A few minutes ago, while working out a new sproc, I executed the wrong delete statement. Something like this:
Delete From SomeTable Where SomeStatusID=1
10 seconds into it, I realized that I typed in the wrong status and hit cancel. It said that the statement was canceled.
I did a restore to a separate database to get back the table that I just presumably nuked, thinking that since this was not in a transaction some records were probably deleted.
Oddly, the records were all intact. Just curious as to why this was -- did it treat the individual delete statement as a transaction in this case, even though there was not an explicit transaction defined?
By default, a single DML statement is executed as a transaction. If the statement succeeds, the transaction is committed. If the statement is cancelled or otherwise fails, the transaction is rolled back.
This behavior is built in to the engine, and is not related to management studio. See Autocommit Transactions in the docs.
There are always transactions. The only thing that changes is how those transactions are isolated from each other and that in management studio the transaction might not be defined explicitly and is auto-committed when the query finishes.
Related
I executed a simple SQL performance query to retrieve the sessions running currently in the database in Oracle sql developer.
But accidentally my cursor clicked on the roll back icon and it got rolled back.
Could you please tell me What happens to the entire database after this?
Rolling back a select does nothing as long as you didn't make changes to the database without committing the transaction.
In oracle clients when you run a query that modifies the database, the query is first run. Another step is then needed to commit the transaction.
MS SQL Server has a similar concept where you can do safe transactions like
begin tran
delete from table where val > 5
rollback{commit}
This allows you to look at the number of records your SQL statement have done prior to committing the transaction. If you want you can choose to rollback or commit your transaction.
What exactly did you roll back? That "simple SQL performance query", or "sessions running currently in the database in Oracle SQL Developer"?
If former, nothing happened, SELECT didn't do any changes anyway. If it were SELECT ... FOR UPDATE, lock would have been released.
If latter, then any changes you did in the database since previous COMMIT were rolled back (as you didn't roll back to a savepoint), so - nothing happened either.
What happens to the entire database after this?
It returned to state it was in earlier, as if you didn't touch anything at all.
Say I have a query like this:
BEGIN Transaction
UPDATE Person SET Field=1
Rollback
There are one hundred million people. I stopped the query after twenty minutes. Will SQL Server rollback the records updated?
A single update will not update some rows. It will either update all or 0.
So, if you cancel the query, nothing will be updated.
This is atomicity database systems which SQL Server follows.
In other words, you don't have to do that rollback at the end, nothing was committed anyway.
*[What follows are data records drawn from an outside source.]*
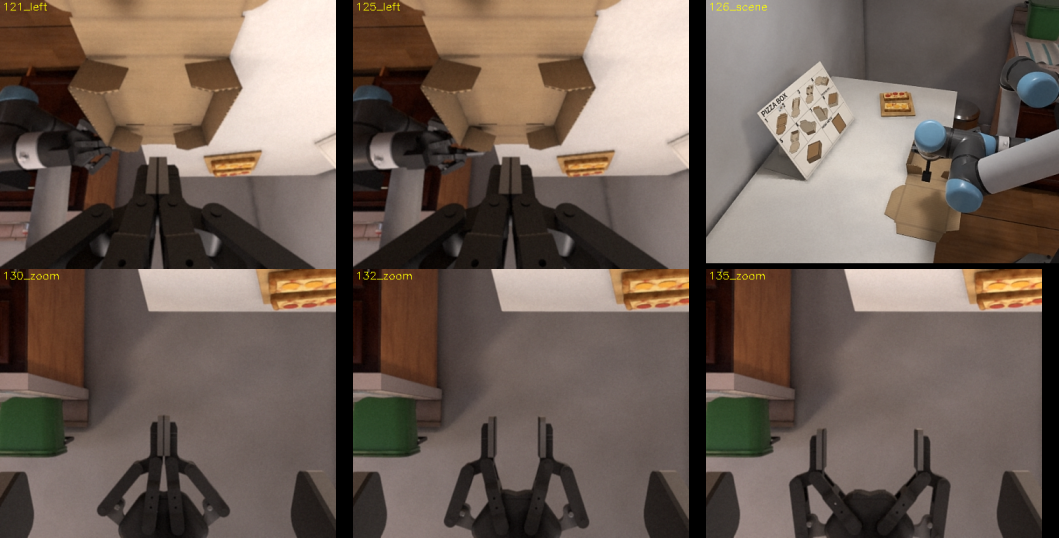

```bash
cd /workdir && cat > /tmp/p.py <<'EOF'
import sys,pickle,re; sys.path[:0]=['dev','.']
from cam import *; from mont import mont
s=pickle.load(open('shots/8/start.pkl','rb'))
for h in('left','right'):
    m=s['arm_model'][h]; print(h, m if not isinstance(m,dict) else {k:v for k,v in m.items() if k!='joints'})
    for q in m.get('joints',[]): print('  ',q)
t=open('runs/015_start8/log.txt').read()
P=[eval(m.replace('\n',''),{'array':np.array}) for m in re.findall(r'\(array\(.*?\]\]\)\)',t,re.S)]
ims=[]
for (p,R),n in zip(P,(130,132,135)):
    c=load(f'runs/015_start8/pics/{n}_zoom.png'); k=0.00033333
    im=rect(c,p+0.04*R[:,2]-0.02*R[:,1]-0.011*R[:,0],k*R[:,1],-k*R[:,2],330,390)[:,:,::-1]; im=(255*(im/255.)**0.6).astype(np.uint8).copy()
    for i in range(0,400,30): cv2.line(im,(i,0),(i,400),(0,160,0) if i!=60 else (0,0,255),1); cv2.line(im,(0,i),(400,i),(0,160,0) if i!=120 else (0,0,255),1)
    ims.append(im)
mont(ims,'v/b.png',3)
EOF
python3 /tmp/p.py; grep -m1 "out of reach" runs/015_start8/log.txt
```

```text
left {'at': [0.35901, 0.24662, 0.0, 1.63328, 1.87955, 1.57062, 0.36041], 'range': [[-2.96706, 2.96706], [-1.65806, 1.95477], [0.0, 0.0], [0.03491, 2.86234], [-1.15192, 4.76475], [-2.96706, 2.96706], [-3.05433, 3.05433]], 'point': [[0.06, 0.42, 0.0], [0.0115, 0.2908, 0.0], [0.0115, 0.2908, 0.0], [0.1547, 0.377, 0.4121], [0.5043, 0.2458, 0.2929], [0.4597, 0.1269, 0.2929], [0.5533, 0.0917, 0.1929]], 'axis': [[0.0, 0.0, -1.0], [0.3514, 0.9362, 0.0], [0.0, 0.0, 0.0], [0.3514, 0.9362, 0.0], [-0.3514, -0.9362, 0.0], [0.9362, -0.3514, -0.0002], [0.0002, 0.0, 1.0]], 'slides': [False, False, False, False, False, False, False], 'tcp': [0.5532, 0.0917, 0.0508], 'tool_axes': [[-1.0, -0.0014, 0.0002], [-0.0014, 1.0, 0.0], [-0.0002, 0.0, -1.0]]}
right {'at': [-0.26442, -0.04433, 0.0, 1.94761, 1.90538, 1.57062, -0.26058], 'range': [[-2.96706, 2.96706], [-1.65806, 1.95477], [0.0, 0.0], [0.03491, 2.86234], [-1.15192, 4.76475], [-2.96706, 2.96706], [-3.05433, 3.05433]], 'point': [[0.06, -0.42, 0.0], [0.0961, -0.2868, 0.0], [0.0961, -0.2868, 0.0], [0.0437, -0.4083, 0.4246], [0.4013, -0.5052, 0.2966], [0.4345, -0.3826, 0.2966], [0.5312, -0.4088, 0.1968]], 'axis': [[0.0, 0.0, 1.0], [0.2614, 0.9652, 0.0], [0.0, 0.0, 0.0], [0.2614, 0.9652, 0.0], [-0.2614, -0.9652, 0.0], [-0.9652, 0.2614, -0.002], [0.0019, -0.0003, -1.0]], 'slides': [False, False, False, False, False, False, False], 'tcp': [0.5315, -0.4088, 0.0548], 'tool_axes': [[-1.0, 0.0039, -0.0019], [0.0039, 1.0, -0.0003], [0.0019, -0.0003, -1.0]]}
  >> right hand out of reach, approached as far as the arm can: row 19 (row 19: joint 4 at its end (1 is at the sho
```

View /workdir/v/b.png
When you cancel a query, it will still hold locks until everything is rolled back so no need to panic.
You could test it yourself, execute the long query, cancel it and you will notice that it takes a while before the process really end.
While the update statement will not complete, the transaction will still be open, so make sure you rollback manually or close out the window to kill the transaction. You can test this by including two statements in your transaction, where the first one finishes and you cancel while it's running the second - you can still commit the transaction after stopping it, and then get the first half of your results.
BEGIN Transaction
UPDATE Person SET Field=1 WHERE Id = 1
UPDATE Person SET Field=1
Rollback
If you start this, give it enough time for the first line to finish, hit the Stop button in SSMS, then execute commit transaction, you'll see that the first change did get applied. Since you obviously don't want part of a transaction to succeed, I'd just kill the whole window after you've stopped it so you can be sure everything's rolled back.
Since you have opened the Transaction, Stoping the Query manually does not completes the transaction, This transaction will still be open and all the subsequent requests to this table will be blocked.
You can do any one of following options
Kill the Connection using the command KILL SPID (SPID is the process ID of your connection)
Note: This will auto rollback the changes you made, you can monitor the rollback status with command KILL SPID WITH STATUSONLY (After killing)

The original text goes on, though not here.